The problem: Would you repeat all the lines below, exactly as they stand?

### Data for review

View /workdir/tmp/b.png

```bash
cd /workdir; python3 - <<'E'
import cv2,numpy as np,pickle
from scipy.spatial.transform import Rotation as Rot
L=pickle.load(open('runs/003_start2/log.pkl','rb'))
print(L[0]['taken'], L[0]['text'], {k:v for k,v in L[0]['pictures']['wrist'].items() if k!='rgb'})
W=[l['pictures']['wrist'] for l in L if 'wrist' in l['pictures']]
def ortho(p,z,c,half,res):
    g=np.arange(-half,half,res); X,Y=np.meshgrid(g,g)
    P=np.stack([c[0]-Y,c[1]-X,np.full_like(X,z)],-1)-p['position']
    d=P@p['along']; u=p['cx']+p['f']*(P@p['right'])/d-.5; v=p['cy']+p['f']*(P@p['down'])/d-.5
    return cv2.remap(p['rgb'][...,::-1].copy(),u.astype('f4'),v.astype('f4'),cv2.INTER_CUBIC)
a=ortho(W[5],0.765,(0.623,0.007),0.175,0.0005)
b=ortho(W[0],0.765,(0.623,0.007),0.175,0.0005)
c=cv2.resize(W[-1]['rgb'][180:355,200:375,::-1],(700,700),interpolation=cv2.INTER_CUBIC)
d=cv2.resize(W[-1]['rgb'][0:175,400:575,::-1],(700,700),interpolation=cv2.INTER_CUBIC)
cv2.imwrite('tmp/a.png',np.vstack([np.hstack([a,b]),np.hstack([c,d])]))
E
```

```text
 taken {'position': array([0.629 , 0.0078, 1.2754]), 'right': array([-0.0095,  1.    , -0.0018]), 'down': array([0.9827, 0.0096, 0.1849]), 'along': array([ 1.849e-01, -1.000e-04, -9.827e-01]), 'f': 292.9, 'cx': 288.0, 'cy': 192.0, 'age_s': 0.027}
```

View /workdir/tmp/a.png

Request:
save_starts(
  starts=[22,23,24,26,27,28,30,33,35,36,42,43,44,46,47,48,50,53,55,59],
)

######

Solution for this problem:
View /workdir/tmp/b.png

```bash
cd /workdir; python3 - <<'E'
import cv2,numpy as np,pickle
from scipy.spatial.transform import Rotation as Rot
L=pickle.load(open('runs/003_start2/log.pkl','rb'))
print(L[0]['taken'], L[0]['text'], {k:v for k,v in L[0]['pictures']['wrist'].items() if k!='rgb'})
W=[l['pictures']['wrist'] for l in L if 'wrist' in l['pictures']]
def ortho(p,z,c,half,res):
    g=np.arange(-half,half,res); X,Y=np.meshgrid(g,g)
    P=np.stack([c[0]-Y,c[1]-X,np.full_like(X,z)],-1)-p['position']
    d=P@p['along']; u=p['cx']+p['f']*(P@p['right'])/d-.5; v=p['cy']+p['f']*(P@p['down'])/d-.5
    return cv2.remap(p['rgb'][...,::-1].copy(),u.astype('f4'),v.astype('f4'),cv2.INTER_CUBIC)
a=ortho(W[5],0.765,(0.623,0.007),0.175,0.0005)
b=ortho(W[0],0.765,(0.623,0.007),0.175,0.0005)
c=cv2.resize(W[-1]['rgb'][180:355,200:375,::-1],(700,700),interpolation=cv2.INTER_CUBIC)
d=cv2.resize(W[-1]['rgb'][0:175,400:575,::-1],(700,700),interpolation=cv2.INTER_CUBIC)
cv2.imwrite('tmp/a.png',np.vstack([np.hstack([a,b]),np.hstack([c,d])]))
E
```

```text
 taken {'position': array([0.629 , 0.0078, 1.2754]), 'right': array([-0.0095,  1.    , -0.0018]), 'down': array([0.9827, 0.0096, 0.1849]), 'along': array([ 1.849e-01, -1.000e-04, -9.827e-01]), 'f': 292.9, 'cx': 288.0, 'cy': 192.0, 'age_s': 0.027}
```

View /workdir/tmp/a.png

Request:
save_starts(
  starts=[22,23,24,26,27,28,30,33,35,36,42,43,44,46,47,48,50,53,55,59],
)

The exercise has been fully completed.